The impact of all these changes are highlighted by the experiences and worries raised by people in prison to the CAPPTIVE project:
“I’m not going to be able to do my home leaves, done 6 x ROTLs but didn’t get home leaves. My parole is Oct 2020 and this will probably stop my release through no fault of mine … I do feel I have been robbed and that Cat D is now pointless. (CAPPTIVE respondent, PPN, Category D Prison, 10 June)”

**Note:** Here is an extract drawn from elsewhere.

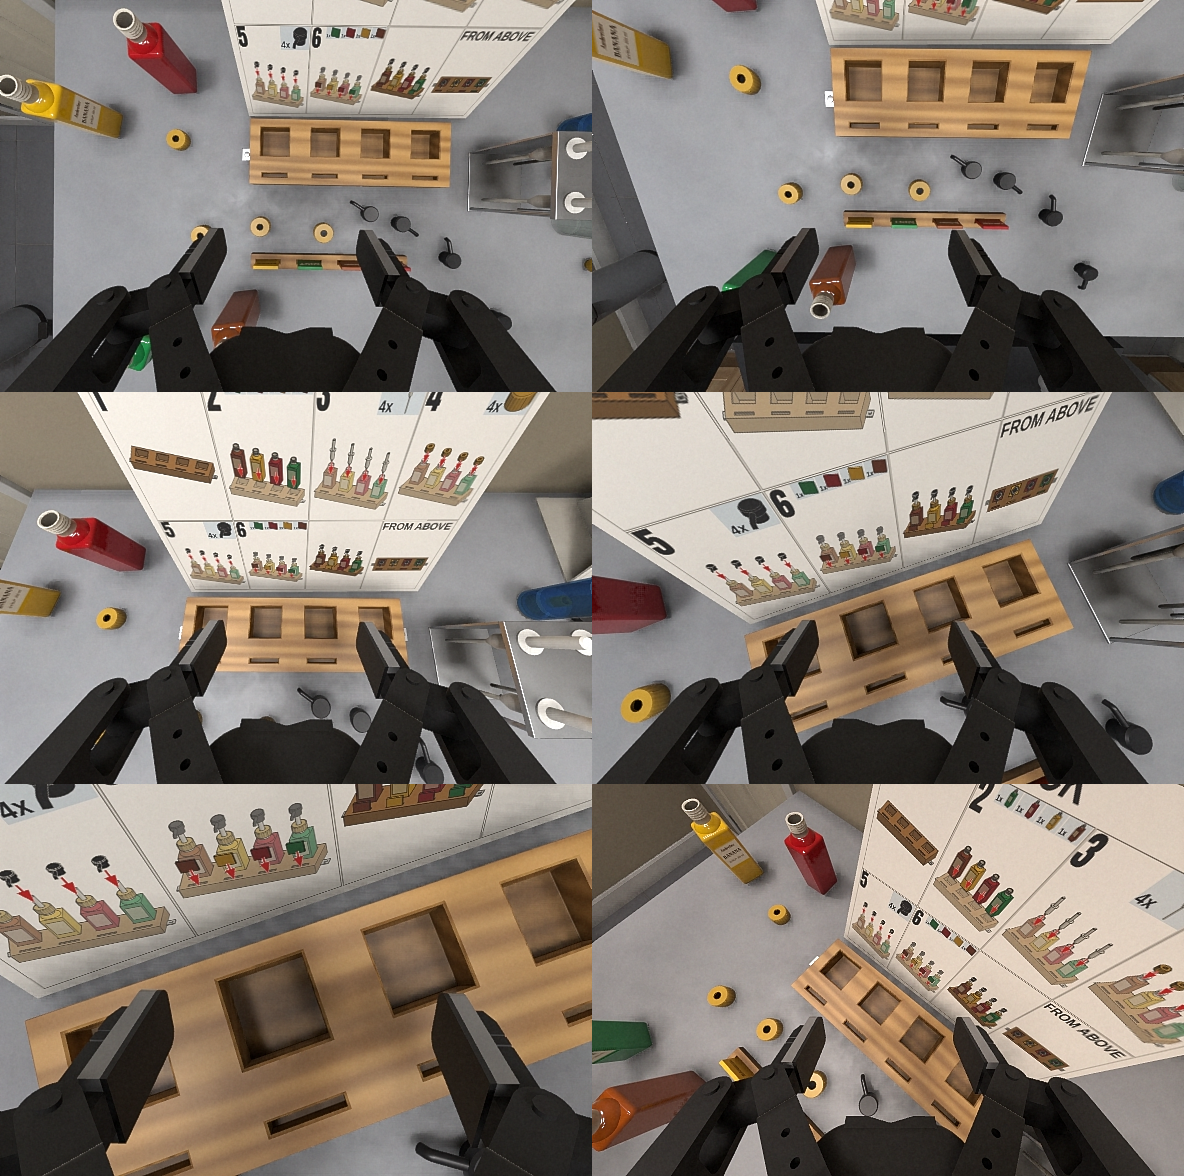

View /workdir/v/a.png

“Unfortunately, my ROTL board was cancelled because of Covid-19 … The most difficult part of that I haven’t seen my son since nearly 11 weeks!!! Not even video call. (CAPPTIVE respondent, PPN, women’s prison, 4 June)”
This briefing illustrates the challenge of leadership the prison service now faces. PRT Director Peter Dawson concludes:
“Strong, empathic relationships between prisoners and staff appear to make possible the seemingly impossible. A little kindness goes a long way. But those relationships will not withstand confinement that is excessive or needlessly prolonged. And some staff may simply not be interested in committing to that way of working in the first place.
Insisting on the right attitudes and the right relationships cannot be negotiable, but is not enough in itself. The purposes of prison include working to ensure that the person emerges less likely to reoffend than when they went in; and that depends on opportunities for meaningful activities that develop skills as well as self-esteem. So long as the ‘regime’ for any prisoner consists of 23 hour days in-cell, the public are being short-changed on their investment in prisons. The prison service has committed to a “rehabilitative culture”. Now is the time to double down on that commitment.”